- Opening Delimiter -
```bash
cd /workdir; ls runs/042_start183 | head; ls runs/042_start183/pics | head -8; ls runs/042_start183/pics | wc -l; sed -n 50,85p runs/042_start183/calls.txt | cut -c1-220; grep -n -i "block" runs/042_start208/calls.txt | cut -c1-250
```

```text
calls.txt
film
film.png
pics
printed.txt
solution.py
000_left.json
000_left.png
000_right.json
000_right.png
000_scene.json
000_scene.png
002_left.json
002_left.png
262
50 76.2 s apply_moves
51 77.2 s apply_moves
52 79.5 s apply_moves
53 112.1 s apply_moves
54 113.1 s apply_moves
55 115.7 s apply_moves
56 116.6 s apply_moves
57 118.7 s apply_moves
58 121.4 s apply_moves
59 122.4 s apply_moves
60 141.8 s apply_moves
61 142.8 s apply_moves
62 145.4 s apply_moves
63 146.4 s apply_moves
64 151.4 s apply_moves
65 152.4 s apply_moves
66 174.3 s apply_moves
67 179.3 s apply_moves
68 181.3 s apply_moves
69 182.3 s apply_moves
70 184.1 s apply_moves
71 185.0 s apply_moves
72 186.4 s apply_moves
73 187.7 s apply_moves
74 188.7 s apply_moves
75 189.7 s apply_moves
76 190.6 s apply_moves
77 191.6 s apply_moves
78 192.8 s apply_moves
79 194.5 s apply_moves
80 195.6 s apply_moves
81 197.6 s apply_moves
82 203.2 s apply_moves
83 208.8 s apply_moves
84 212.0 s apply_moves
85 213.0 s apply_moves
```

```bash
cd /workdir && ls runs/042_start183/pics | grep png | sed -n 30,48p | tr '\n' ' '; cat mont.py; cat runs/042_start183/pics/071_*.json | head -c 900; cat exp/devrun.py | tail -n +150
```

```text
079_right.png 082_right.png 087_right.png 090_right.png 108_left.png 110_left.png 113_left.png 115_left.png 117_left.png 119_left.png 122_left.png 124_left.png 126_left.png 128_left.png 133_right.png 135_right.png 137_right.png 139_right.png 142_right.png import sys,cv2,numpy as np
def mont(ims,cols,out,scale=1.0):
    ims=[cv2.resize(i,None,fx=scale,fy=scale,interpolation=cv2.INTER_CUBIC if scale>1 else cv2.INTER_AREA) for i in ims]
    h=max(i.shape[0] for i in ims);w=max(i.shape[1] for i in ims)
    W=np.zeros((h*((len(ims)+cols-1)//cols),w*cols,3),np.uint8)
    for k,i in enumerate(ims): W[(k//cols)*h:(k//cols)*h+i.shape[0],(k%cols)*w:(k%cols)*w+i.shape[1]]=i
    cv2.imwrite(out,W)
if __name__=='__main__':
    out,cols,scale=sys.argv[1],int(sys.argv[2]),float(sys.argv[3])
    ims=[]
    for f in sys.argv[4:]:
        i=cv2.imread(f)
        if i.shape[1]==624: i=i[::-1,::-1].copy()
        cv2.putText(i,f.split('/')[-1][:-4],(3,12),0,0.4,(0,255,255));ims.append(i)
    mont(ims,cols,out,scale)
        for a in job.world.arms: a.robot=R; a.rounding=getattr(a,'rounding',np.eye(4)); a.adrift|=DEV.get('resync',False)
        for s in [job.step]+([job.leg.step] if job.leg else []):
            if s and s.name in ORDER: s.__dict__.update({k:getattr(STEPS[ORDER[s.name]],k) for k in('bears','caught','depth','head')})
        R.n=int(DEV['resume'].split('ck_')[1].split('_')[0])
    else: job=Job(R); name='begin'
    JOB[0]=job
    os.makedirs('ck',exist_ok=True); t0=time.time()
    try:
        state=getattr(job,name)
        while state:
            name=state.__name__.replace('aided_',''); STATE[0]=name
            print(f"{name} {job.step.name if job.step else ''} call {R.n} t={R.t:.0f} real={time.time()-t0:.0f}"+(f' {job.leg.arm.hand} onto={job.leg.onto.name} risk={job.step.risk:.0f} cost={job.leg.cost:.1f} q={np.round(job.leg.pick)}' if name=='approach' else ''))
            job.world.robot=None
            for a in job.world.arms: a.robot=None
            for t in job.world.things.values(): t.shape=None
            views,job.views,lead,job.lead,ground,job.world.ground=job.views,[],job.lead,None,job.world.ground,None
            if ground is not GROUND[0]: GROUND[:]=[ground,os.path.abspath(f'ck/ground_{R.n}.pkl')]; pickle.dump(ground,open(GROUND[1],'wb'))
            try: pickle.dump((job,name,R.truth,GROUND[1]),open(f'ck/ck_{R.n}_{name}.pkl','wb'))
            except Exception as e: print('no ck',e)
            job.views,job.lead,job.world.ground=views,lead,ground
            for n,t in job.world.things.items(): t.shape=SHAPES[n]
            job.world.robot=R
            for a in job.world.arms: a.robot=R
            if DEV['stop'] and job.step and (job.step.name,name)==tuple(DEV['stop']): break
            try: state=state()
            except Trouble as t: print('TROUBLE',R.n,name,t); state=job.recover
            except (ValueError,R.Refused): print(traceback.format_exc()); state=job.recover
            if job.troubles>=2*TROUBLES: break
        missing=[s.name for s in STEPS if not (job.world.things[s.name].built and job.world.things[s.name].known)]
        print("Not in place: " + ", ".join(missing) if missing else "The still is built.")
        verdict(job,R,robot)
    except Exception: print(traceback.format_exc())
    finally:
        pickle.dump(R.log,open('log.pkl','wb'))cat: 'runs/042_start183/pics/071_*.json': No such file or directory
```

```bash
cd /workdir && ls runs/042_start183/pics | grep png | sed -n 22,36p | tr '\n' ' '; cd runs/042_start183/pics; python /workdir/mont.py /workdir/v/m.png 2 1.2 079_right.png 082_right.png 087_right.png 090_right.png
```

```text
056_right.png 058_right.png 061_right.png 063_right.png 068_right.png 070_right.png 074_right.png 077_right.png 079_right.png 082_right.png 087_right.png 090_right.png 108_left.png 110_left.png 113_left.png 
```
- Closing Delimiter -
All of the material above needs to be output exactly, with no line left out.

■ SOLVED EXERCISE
```bash
cd /workdir; ls runs/042_start183 | head; ls runs/042_start183/pics | head -8; ls runs/042_start183/pics | wc -l; sed -n 50,85p runs/042_start183/calls.txt | cut -c1-220; grep -n -i "block" runs/042_start208/calls.txt | cut -c1-250
```

```text
calls.txt
film
film.png
pics
printed.txt
solution.py
000_left.json
000_left.png
000_right.json
000_right.png
000_scene.json
000_scene.png
002_left.json
002_left.png
262
50 76.2 s apply_moves
51 77.2 s apply_moves
52 79.5 s apply_moves
53 112.1 s apply_moves
54 113.1 s apply_moves
55 115.7 s apply_moves
56 116.6 s apply_moves
57 118.7 s apply_moves
58 121.4 s apply_moves
59 122.4 s apply_moves
60 141.8 s apply_moves
61 142.8 s apply_moves
62 145.4 s apply_moves
63 146.4 s apply_moves
64 151.4 s apply_moves
65 152.4 s apply_moves
66 174.3 s apply_moves
67 179.3 s apply_moves
68 181.3 s apply_moves
69 182.3 s apply_moves
70 184.1 s apply_moves
71 185.0 s apply_moves
72 186.4 s apply_moves
73 187.7 s apply_moves
74 188.7 s apply_moves
75 189.7 s apply_moves
76 190.6 s apply_moves
77 191.6 s apply_moves
78 192.8 s apply_moves
79 194.5 s apply_moves
80 195.6 s apply_moves
81 197.6 s apply_moves
82 203.2 s apply_moves
83 208.8 s apply_moves
84 212.0 s apply_moves
85 213.0 s apply_moves
```

```bash
cd /workdir && ls runs/042_start183/pics | grep png | sed -n 30,48p | tr '\n' ' '; cat mont.py; cat runs/042_start183/pics/071_*.json | head -c 900; cat exp/devrun.py | tail -n +150
```

```text
079_right.png 082_right.png 087_right.png 090_right.png 108_left.png 110_left.png 113_left.png 115_left.png 117_left.png 119_left.png 122_left.png 124_left.png 126_left.png 128_left.png 133_right.png 135_right.png 137_right.png 139_right.png 142_right.png import sys,cv2,numpy as np
def mont(ims,cols,out,scale=1.0):
    ims=[cv2.resize(i,None,fx=scale,fy=scale,interpolation=cv2.INTER_CUBIC if scale>1 else cv2.INTER_AREA) for i in ims]
    h=max(i.shape[0] for i in ims);w=max(i.shape[1] for i in ims)
    W=np.zeros((h*((len(ims)+cols-1)//cols),w*cols,3),np.uint8)
    for k,i in enumerate(ims): W[(k//cols)*h:(k//cols)*h+i.shape[0],(k%cols)*w:(k%cols)*w+i.shape[1]]=i
    cv2.imwrite(out,W)
if __name__=='__main__':
    out,cols,scale=sys.argv[1],int(sys.argv[2]),float(sys.argv[3])
    ims=[]
    for f in sys.argv[4:]:
        i=cv2.imread(f)
        if i.shape[1]==624: i=i[::-1,::-1].copy()
        cv2.putText(i,f.split('/')[-1][:-4],(3,12),0,0.4,(0,255,255));ims.append(i)
    mont(ims,cols,out,scale)
        for a in job.world.arms: a.robot=R; a.rounding=getattr(a,'rounding',np.eye(4)); a.adrift|=DEV.get('resync',False)
        for s in [job.step]+([job.leg.step] if job.leg else []):
            if s and s.name in ORDER: s.__dict__.update({k:getattr(STEPS[ORDER[s.name]],k) for k in('bears','caught','depth','head')})
        R.n=int(DEV['resume'].split('ck_')[1].split('_')[0])
    else: job=Job(R); name='begin'
    JOB[0]=job
    os.makedirs('ck',exist_ok=True); t0=time.time()
    try:
        state=getattr(job,name)
        while state:
            name=state.__name__.replace('aided_',''); STATE[0]=name
            print(f"{name} {job.step.name if job.step else ''} call {R.n} t={R.t:.0f} real={time.time()-t0:.0f}"+(f' {job.leg.arm.hand} onto={job.leg.onto.name} risk={job.step.risk:.0f} cost={job.leg.cost:.1f} q={np.round(job.leg.pick)}' if name=='approach' else ''))
            job.world.robot=None
            for a in job.world.arms: a.robot=None
            for t in job.world.things.values(): t.shape=None
            views,job.views,lead,job.lead,ground,job.world.ground=job.views,[],job.lead,None,job.world.ground,None
            if ground is not GROUND[0]: GROUND[:]=[ground,os.path.abspath(f'ck/ground_{R.n}.pkl')]; pickle.dump(ground,open(GROUND[1],'wb'))
            try: pickle.dump((job,name,R.truth,GROUND[1]),open(f'ck/ck_{R.n}_{name}.pkl','wb'))
            except Exception as e: print('no ck',e)
            job.views,job.lead,job.world.ground=views,lead,ground
            for n,t in job.world.things.items(): t.shape=SHAPES[n]
            job.world.robot=R
            for a in job.world.arms: a.robot=R
            if DEV['stop'] and job.step and (job.step.name,name)==tuple(DEV['stop']): break
            try: state=state()
            except Trouble as t: print('TROUBLE',R.n,name,t); state=job.recover
            except (ValueError,R.Refused): print(traceback.format_exc()); state=job.recover
            if job.troubles>=2*TROUBLES: break
        missing=[s.name for s in STEPS if not (job.world.things[s.name].built and job.world.things[s.name].known)]
        print("Not in place: " + ", ".join(missing) if missing else "The still is built.")
        verdict(job,R,robot)
    except Exception: print(traceback.format_exc())
    finally:
        pickle.dump(R.log,open('log.pkl','wb'))cat: 'runs/042_start183/pics/071_*.json': No such file or directory
```

```bash
cd /workdir && ls runs/042_start183/pics | grep png | sed -n 22,36p | tr '\n' ' '; cd runs/042_start183/pics; python /workdir/mont.py /workdir/v/m.png 2 1.2 079_right.png 082_right.png 087_right.png 090_right.png
```

```text
056_right.png 058_right.png 061_right.png 063_right.png 068_right.png 070_right.png 074_right.png 077_right.png 079_right.png 082_right.png 087_right.png 090_right.png 108_left.png 110_left.png 113_left.png 
```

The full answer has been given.